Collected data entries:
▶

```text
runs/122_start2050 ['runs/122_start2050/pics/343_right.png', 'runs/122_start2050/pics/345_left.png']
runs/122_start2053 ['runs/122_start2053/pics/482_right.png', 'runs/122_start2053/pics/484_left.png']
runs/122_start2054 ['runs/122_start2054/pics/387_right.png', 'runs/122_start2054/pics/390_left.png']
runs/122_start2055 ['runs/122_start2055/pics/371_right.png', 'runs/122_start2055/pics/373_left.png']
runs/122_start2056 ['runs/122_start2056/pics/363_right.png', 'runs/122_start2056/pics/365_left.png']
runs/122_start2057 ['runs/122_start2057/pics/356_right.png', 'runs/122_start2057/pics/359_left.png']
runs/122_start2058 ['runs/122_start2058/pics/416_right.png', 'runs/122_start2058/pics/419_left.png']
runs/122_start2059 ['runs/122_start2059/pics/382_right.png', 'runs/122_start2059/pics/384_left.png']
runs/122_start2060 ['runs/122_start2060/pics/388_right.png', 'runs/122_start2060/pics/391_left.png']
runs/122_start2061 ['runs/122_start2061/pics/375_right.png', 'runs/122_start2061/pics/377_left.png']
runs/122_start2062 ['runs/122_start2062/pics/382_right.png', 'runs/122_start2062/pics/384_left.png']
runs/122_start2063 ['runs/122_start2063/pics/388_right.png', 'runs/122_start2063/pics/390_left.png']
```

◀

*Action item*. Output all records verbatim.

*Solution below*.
```text
runs/122_start2050 ['runs/122_start2050/pics/343_right.png', 'runs/122_start2050/pics/345_left.png']
runs/122_start2053 ['runs/122_start2053/pics/482_right.png', 'runs/122_start2053/pics/484_left.png']
runs/122_start2054 ['runs/122_start2054/pics/387_right.png', 'runs/122_start2054/pics/390_left.png']
runs/122_start2055 ['runs/122_start2055/pics/371_right.png', 'runs/122_start2055/pics/373_left.png']
runs/122_start2056 ['runs/122_start2056/pics/363_right.png', 'runs/122_start2056/pics/365_left.png']
runs/122_start2057 ['runs/122_start2057/pics/356_right.png', 'runs/122_start2057/pics/359_left.png']
runs/122_start2058 ['runs/122_start2058/pics/416_right.png', 'runs/122_start2058/pics/419_left.png']
runs/122_start2059 ['runs/122_start2059/pics/382_right.png', 'runs/122_start2059/pics/384_left.png']
runs/122_start2060 ['runs/122_start2060/pics/388_right.png', 'runs/122_start2060/pics/391_left.png']
runs/122_start2061 ['runs/122_start2061/pics/375_right.png', 'runs/122_start2061/pics/377_left.png']
runs/122_start2062 ['runs/122_start2062/pics/382_right.png', 'runs/122_start2062/pics/384_left.png']
runs/122_start2063 ['runs/122_start2063/pics/388_right.png', 'runs/122_start2063/pics/390_left.png']
```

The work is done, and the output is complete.